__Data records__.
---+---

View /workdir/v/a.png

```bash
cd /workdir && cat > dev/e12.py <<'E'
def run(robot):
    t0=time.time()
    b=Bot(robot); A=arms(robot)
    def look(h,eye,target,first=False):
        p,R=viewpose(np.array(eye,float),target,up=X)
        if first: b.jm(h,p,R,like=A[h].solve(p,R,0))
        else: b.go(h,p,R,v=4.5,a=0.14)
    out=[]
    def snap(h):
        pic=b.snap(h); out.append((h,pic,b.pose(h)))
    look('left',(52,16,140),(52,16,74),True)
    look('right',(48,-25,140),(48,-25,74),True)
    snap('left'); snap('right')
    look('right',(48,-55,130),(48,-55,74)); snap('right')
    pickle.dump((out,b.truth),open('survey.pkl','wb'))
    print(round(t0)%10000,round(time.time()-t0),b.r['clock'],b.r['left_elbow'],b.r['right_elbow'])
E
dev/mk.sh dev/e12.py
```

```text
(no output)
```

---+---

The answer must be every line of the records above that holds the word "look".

    def look(h,eye,target,first=False):
    look('left',(52,16,140),(52,16,74),True)
    look('right',(48,-25,140),(48,-25,74),True)
    look('right',(48,-55,130),(48,-55,74)); snap('right')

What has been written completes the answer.